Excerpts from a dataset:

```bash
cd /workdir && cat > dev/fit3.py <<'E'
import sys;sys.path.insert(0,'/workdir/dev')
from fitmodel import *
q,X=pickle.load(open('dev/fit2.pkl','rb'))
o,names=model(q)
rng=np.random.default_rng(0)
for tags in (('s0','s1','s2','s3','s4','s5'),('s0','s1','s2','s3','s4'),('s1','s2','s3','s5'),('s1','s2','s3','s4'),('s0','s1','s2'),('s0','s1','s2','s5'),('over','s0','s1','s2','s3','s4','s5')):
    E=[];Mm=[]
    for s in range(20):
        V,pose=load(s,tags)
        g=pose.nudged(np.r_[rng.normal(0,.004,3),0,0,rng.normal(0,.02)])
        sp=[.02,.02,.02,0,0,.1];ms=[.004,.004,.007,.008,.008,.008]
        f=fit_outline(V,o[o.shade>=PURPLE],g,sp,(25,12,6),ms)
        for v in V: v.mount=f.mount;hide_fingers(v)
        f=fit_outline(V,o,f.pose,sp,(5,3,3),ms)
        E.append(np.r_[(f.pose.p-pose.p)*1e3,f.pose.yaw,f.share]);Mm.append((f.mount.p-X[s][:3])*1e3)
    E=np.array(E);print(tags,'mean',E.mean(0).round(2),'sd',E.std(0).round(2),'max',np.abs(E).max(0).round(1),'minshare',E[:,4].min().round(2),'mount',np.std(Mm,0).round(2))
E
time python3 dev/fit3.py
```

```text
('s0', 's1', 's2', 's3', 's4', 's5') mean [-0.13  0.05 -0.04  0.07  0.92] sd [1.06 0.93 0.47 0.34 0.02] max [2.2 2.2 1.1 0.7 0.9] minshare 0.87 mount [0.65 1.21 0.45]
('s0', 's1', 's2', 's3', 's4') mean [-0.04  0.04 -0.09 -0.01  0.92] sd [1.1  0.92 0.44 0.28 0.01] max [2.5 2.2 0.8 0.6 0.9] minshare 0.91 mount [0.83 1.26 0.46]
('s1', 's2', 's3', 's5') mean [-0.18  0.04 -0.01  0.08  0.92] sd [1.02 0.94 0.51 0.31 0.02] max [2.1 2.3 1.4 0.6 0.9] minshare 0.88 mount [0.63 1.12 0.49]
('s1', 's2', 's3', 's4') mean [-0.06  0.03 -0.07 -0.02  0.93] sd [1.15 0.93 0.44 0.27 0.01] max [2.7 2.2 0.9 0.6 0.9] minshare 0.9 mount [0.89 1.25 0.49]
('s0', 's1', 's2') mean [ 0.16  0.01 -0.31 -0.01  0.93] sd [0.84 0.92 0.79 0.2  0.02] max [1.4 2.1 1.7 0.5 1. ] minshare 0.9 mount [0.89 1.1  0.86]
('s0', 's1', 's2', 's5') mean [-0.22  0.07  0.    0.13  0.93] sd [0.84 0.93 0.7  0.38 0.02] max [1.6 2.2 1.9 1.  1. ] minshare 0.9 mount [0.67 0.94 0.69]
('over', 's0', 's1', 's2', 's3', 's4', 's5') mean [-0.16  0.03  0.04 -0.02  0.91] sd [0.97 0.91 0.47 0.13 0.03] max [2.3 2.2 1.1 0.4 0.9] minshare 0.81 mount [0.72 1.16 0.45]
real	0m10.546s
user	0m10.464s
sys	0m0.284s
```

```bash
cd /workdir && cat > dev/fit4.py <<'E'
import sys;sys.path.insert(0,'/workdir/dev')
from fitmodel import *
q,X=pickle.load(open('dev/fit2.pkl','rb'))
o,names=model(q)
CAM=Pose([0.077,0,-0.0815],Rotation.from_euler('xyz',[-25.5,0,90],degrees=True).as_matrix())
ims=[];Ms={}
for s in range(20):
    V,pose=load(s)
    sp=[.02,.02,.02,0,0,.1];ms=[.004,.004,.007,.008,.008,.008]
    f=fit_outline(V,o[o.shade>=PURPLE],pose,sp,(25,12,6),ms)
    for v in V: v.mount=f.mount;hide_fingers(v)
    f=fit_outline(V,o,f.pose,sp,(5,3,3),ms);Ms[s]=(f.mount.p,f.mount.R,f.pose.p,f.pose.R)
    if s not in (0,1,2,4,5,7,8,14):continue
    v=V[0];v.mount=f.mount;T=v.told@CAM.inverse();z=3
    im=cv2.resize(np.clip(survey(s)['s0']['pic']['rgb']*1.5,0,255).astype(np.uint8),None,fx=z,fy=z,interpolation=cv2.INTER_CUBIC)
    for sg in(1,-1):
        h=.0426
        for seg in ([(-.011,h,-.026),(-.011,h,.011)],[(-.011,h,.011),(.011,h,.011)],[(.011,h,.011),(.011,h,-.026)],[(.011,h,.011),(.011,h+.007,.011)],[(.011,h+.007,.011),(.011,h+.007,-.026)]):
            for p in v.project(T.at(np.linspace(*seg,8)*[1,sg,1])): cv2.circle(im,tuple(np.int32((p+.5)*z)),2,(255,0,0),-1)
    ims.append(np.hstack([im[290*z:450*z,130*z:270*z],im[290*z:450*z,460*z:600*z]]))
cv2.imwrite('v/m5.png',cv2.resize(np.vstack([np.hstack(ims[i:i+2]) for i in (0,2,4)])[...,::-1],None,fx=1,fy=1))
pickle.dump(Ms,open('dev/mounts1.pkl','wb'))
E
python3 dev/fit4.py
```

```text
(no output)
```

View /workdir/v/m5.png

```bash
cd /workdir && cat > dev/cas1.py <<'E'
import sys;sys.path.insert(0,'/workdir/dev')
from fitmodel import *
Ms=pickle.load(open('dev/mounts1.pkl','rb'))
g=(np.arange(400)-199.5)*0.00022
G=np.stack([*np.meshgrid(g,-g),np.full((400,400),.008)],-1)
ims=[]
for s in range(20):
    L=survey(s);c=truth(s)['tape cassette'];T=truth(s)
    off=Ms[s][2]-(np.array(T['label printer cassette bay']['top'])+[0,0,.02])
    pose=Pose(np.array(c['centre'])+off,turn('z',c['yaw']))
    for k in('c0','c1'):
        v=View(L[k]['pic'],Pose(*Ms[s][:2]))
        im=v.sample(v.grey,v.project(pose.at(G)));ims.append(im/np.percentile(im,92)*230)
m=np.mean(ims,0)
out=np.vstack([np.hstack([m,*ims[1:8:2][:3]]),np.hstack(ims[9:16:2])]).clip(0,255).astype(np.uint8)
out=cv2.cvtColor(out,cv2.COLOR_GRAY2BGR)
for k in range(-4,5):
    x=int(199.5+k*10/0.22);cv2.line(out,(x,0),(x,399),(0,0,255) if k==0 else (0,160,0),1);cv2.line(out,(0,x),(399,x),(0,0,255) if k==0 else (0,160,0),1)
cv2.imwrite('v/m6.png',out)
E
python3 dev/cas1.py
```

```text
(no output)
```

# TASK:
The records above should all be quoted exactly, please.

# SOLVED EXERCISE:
```bash
cd /workdir && cat > dev/fit3.py <<'E'
import sys;sys.path.insert(0,'/workdir/dev')
from fitmodel import *
q,X=pickle.load(open('dev/fit2.pkl','rb'))
o,names=model(q)
rng=np.random.default_rng(0)
for tags in (('s0','s1','s2','s3','s4','s5'),('s0','s1','s2','s3','s4'),('s1','s2','s3','s5'),('s1','s2','s3','s4'),('s0','s1','s2'),('s0','s1','s2','s5'),('over','s0','s1','s2','s3','s4','s5')):
    E=[];Mm=[]
    for s in range(20):
        V,pose=load(s,tags)
        g=pose.nudged(np.r_[rng.normal(0,.004,3),0,0,rng.normal(0,.02)])
        sp=[.02,.02,.02,0,0,.1];ms=[.004,.004,.007,.008,.008,.008]
        f=fit_outline(V,o[o.shade>=PURPLE],g,sp,(25,12,6),ms)
        for v in V: v.mount=f.mount;hide_fingers(v)
        f=fit_outline(V,o,f.pose,sp,(5,3,3),ms)
        E.append(np.r_[(f.pose.p-pose.p)*1e3,f.pose.yaw,f.share]);Mm.append((f.mount.p-X[s][:3])*1e3)
    E=np.array(E);print(tags,'mean',E.mean(0).round(2),'sd',E.std(0).round(2),'max',np.abs(E).max(0).round(1),'minshare',E[:,4].min().round(2),'mount',np.std(Mm,0).round(2))
E
time python3 dev/fit3.py
```

```text
('s0', 's1', 's2', 's3', 's4', 's5') mean [-0.13  0.05 -0.04  0.07  0.92] sd [1.06 0.93 0.47 0.34 0.02] max [2.2 2.2 1.1 0.7 0.9] minshare 0.87 mount [0.65 1.21 0.45]
('s0', 's1', 's2', 's3', 's4') mean [-0.04  0.04 -0.09 -0.01  0.92] sd [1.1  0.92 0.44 0.28 0.01] max [2.5 2.2 0.8 0.6 0.9] minshare 0.91 mount [0.83 1.26 0.46]
('s1', 's2', 's3', 's5') mean [-0.18  0.04 -0.01  0.08  0.92] sd [1.02 0.94 0.51 0.31 0.02] max [2.1 2.3 1.4 0.6 0.9] minshare 0.88 mount [0.63 1.12 0.49]
('s1', 's2', 's3', 's4') mean [-0.06  0.03 -0.07 -0.02  0.93] sd [1.15 0.93 0.44 0.27 0.01] max [2.7 2.2 0.9 0.6 0.9] minshare 0.9 mount [0.89 1.25 0.49]
('s0', 's1', 's2') mean [ 0.16  0.01 -0.31 -0.01  0.93] sd [0.84 0.92 0.79 0.2  0.02] max [1.4 2.1 1.7 0.5 1. ] minshare 0.9 mount [0.89 1.1  0.86]
('s0', 's1', 's2', 's5') mean [-0.22  0.07  0.    0.13  0.93] sd [0.84 0.93 0.7  0.38 0.02] max [1.6 2.2 1.9 1.  1. ] minshare 0.9 mount [0.67 0.94 0.69]
('over', 's0', 's1', 's2', 's3', 's4', 's5') mean [-0.16  0.03  0.04 -0.02  0.91] sd [0.97 0.91 0.47 0.13 0.03] max [2.3 2.2 1.1 0.4 0.9] minshare 0.81 mount [0.72 1.16 0.45]
real	0m10.546s
user	0m10.464s
sys	0m0.284s
```

```bash
cd /workdir && cat > dev/fit4.py <<'E'
import sys;sys.path.insert(0,'/workdir/dev')
from fitmodel import *
q,X=pickle.load(open('dev/fit2.pkl','rb'))
o,names=model(q)
CAM=Pose([0.077,0,-0.0815],Rotation.from_euler('xyz',[-25.5,0,90],degrees=True).as_matrix())
ims=[];Ms={}
for s in range(20):
    V,pose=load(s)
    sp=[.02,.02,.02,0,0,.1];ms=[.004,.004,.007,.008,.008,.008]
    f=fit_outline(V,o[o.shade>=PURPLE],pose,sp,(25,12,6),ms)
    for v in V: v.mount=f.mount;hide_fingers(v)
    f=fit_outline(V,o,f.pose,sp,(5,3,3),ms);Ms[s]=(f.mount.p,f.mount.R,f.pose.p,f.pose.R)
    if s not in (0,1,2,4,5,7,8,14):continue
    v=V[0];v.mount=f.mount;T=v.told@CAM.inverse();z=3
    im=cv2.resize(np.clip(survey(s)['s0']['pic']['rgb']*1.5,0,255).astype(np.uint8),None,fx=z,fy=z,interpolation=cv2.INTER_CUBIC)
    for sg in(1,-1):
        h=.0426
        for seg in ([(-.011,h,-.026),(-.011,h,.011)],[(-.011,h,.011),(.011,h,.011)],[(.011,h,.011),(.011,h,-.026)],[(.011,h,.011),(.011,h+.007,.011)],[(.011,h+.007,.011),(.011,h+.007,-.026)]):
            for p in v.project(T.at(np.linspace(*seg,8)*[1,sg,1])): cv2.circle(im,tuple(np.int32((p+.5)*z)),2,(255,0,0),-1)
    ims.append(np.hstack([im[290*z:450*z,130*z:270*z],im[290*z:450*z,460*z:600*z]]))
cv2.imwrite('v/m5.png',cv2.resize(np.vstack([np.hstack(ims[i:i+2]) for i in (0,2,4)])[...,::-1],None,fx=1,fy=1))
pickle.dump(Ms,open('dev/mounts1.pkl','wb'))
E
python3 dev/fit4.py
```

```text
(no output)
```

View /workdir/v/m5.png

```bash
cd /workdir && cat > dev/cas1.py <<'E'
import sys;sys.path.insert(0,'/workdir/dev')
from fitmodel import *
Ms=pickle.load(open('dev/mounts1.pkl','rb'))
g=(np.arange(400)-199.5)*0.00022
G=np.stack([*np.meshgrid(g,-g),np.full((400,400),.008)],-1)
ims=[]
for s in range(20):
    L=survey(s);c=truth(s)['tape cassette'];T=truth(s)
    off=Ms[s][2]-(np.array(T['label printer cassette bay']['top'])+[0,0,.02])
    pose=Pose(np.array(c['centre'])+off,turn('z',c['yaw']))
    for k in('c0','c1'):
        v=View(L[k]['pic'],Pose(*Ms[s][:2]))
        im=v.sample(v.grey,v.project(pose.at(G)));ims.append(im/np.percentile(im,92)*230)
m=np.mean(ims,0)
out=np.vstack([np.hstack([m,*ims[1:8:2][:3]]),np.hstack(ims[9:16:2])]).clip(0,255).astype(np.uint8)
out=cv2.cvtColor(out,cv2.COLOR_GRAY2BGR)
for k in range(-4,5):
    x=int(199.5+k*10/0.22);cv2.line(out,(x,0),(x,399),(0,0,255) if k==0 else (0,160,0),1);cv2.line(out,(0,x),(399,x),(0,0,255) if k==0 else (0,160,0),1)
cv2.imwrite('v/m6.png',out)
E
python3 dev/cas1.py
```

```text
(no output)
```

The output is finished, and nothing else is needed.